Seifenblasenkünstler

Aufnahmen auf der Straße haben mir 2012 mit am meisten Spaß gemacht, da ich zum ersten Mal mehr oder weniger unbeachtet das aufnehmen konnte, was mich interessiert hat.

"Im Flug"

Hier noch eine Aufnahme mit der E-PL3. Obwohl der Autofokus bei bewegten Motiven nicht ansatzweise mit der einer guten Spiegelreflex mithalten kann, habe ich doch das eine oder andere Motiv einfangen können. Ich werde das 2013 noch weiter üben. Mit einem 100-300 mm Zoom hat man fantastische Möglichkeiten. Solch ein Objektiv würde einem bei einer Spiegelreflex das Rückgrat brechen...und die Brieftasche leeren ;)

Möwen mit Panasonic 45-200 Zoom


Tele ist neben Makro einer der Stärken des kleinen Kamerasystems, bzw. des kleinen Sensors. 400 oder sogar 600 mm im Kleinbildäquivalent und das passend für ein Damenhandtäschen, sind schon ein großer Spaßfaktor. Auch Makros profitieren vom kleinen Sensor (Brennweite, Schärfentiefe) und daher werde ich mich mit diesen Themen im neuen Jahr bestimmt verstärkt beschäftigen.

"Masse und Gleichgewicht"


"Schafe besetzen deutsche Bank"

Auch das war für mich 2012 eine neue Erfahrung, problemlos Aufnahmen aus schwierigen Positionen machen können. Durch das Klappdisplay hat man es schon sehr viel einfacher.

Blaue Stunde mit orangem Mond - Pellworm

Für diese Freihandaufnahme habe ich dutzende Versuche gebraucht. Die kleine und leichte Kamera plus Tele und ein eher schlechtes Stabilisationssystem (egal ob im Kameragehäuse oder im Objektiv) waren da mein Feinde.


Bei gutem Licht habe ich im vergangenen Jahr, Dank der langen Brennweite, gerne mal den Blick nach oben gerichtet. Künstlerisch sicherlich absolut wertlos, aber mich hat es schon ein wenig fasziniert, die Details eines Flugzeugs so genau erkennen zu können. Freue mich schon darauf die "600 mm" im kommenden Sommer für sowas einzusetzen. Wobei es nicht nur Flugzeuge sein sollen, sondern natürlich auch Tiere. Aber auch Architektur! Was will er damit bei Architektur?! Details. Ich finde die vielen kleinen Details an alten Gebäuden sehr interessant. Diese kann man sonst nicht wirklich im Detail erkennen, z.B. kleine Figuren an einem Dom in großer Höhe. Ich denke ich werde 2013 mal eine kleine Serie von Bilder machen und mich dabei auf den Bremer Marktplatz beschränken. Bis jetzt waren sehr unpraktische 500 mm das Längste was ich zur Verfügung hatte.

"Rot und Grün"

Wenn mir dann der Arm weh tut, was bei so einer leichten Kamera einige Zeit dauern dürfte, werde ich mich den Straßenszenen zuwenden...so zumindest der Vorsatz.

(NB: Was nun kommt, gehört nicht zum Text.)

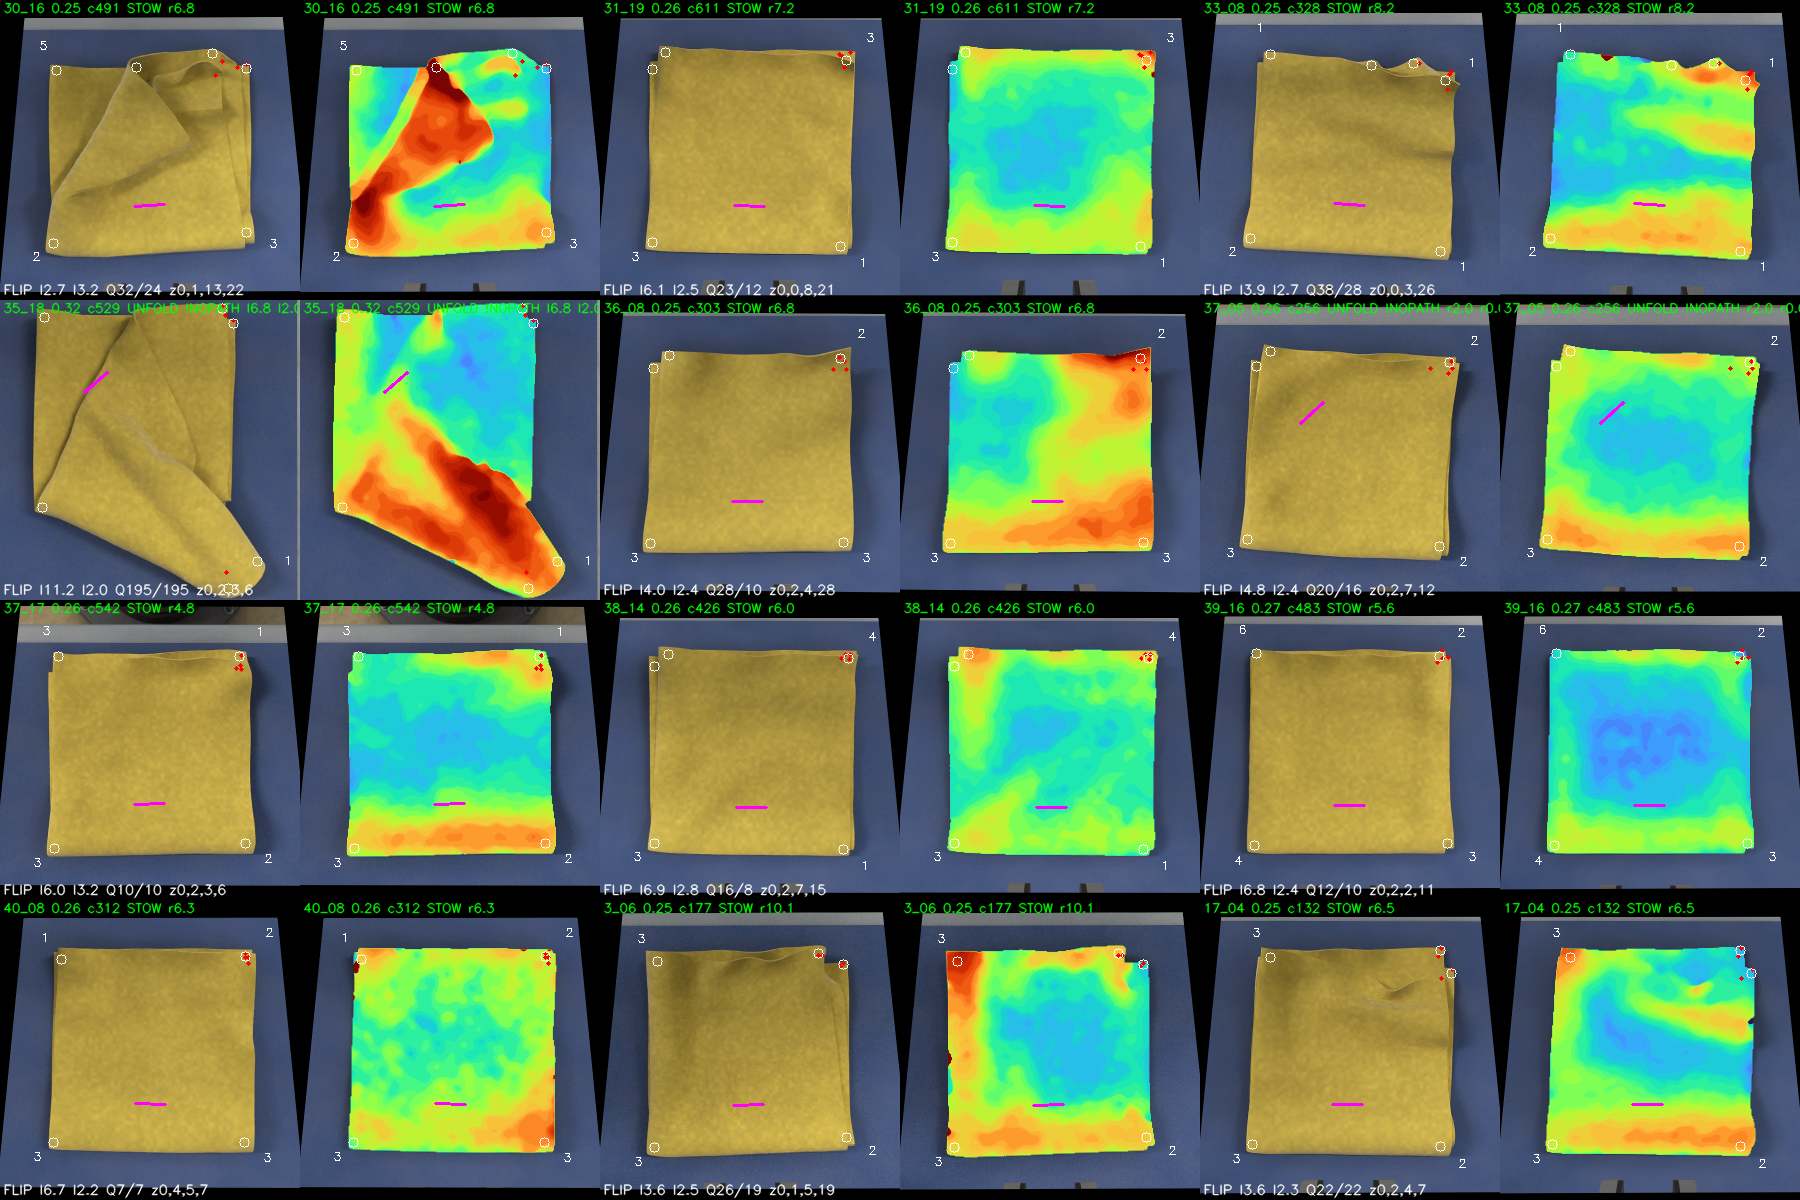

Auch 2012 haben mir Aufnahmen von Bühnenevents Spaß gemacht. Hier sogar mit der E-PL3. Gab zwar weit mehr Ausschuss also gewöhnlich, aber für ein ungeplantes Geknipse durchaus in Ordnung.




"Shark attack!"

Das sind für mich genau die Aufnahmen, weswegen ich am liebsten immer eine Kamera zur Hand hätte. Mit Smartphone und Micro Four Thirds habe ich das 2012 wohl auch fast erreicht. Die einzige Chance noch einen Schnappschuss zu verpassen, ist die fehlende Vorahnung wann man die Kamera oder das Phone in die Hand nehmen muss.

Takelage

Kapitän?

Müssten das nicht 4 Streifen auf der Schulter sein?

Takelage II

Dank "Supertele" an der kleine mFT-Knipse war ich 2012 so nah dran wie nie zuvor. 2013 stehen noch ein paar Millimeter mehr zur Verfügung ;)

Schwindelfrei

Beim Anblick dieser Bilder kommt mir wieder eine Idee in den Sinn. Ob ich diese 2013 umsetzen kann, ist aber eher zweifelhaft. Ich wollte schon lange einmal mit einem Heißluftballon mitfahren und Aufnahmen aus großer Höhe machen. Auch mit einem lange Tele. Könnte mir vorstellen die damit erreichbaren Perspektiven könnten interessant sein und selbst schon bekannte Schauplätze völlig neu erscheinen lassen.



Ich hätte noch so viele Bilder die ich gerne zeigen würde...warum zeige ich dann das hier?! Na ja, wird schon seinen Grund haben ;)


Erst Kühe, nun ein Sonnenuntergang...was kommt noch?


Oh je, eine Taube! Gut, ich denke bevor das hier im Niveau weiter sinkt, mache ich mal an dieser Stelle Schluss.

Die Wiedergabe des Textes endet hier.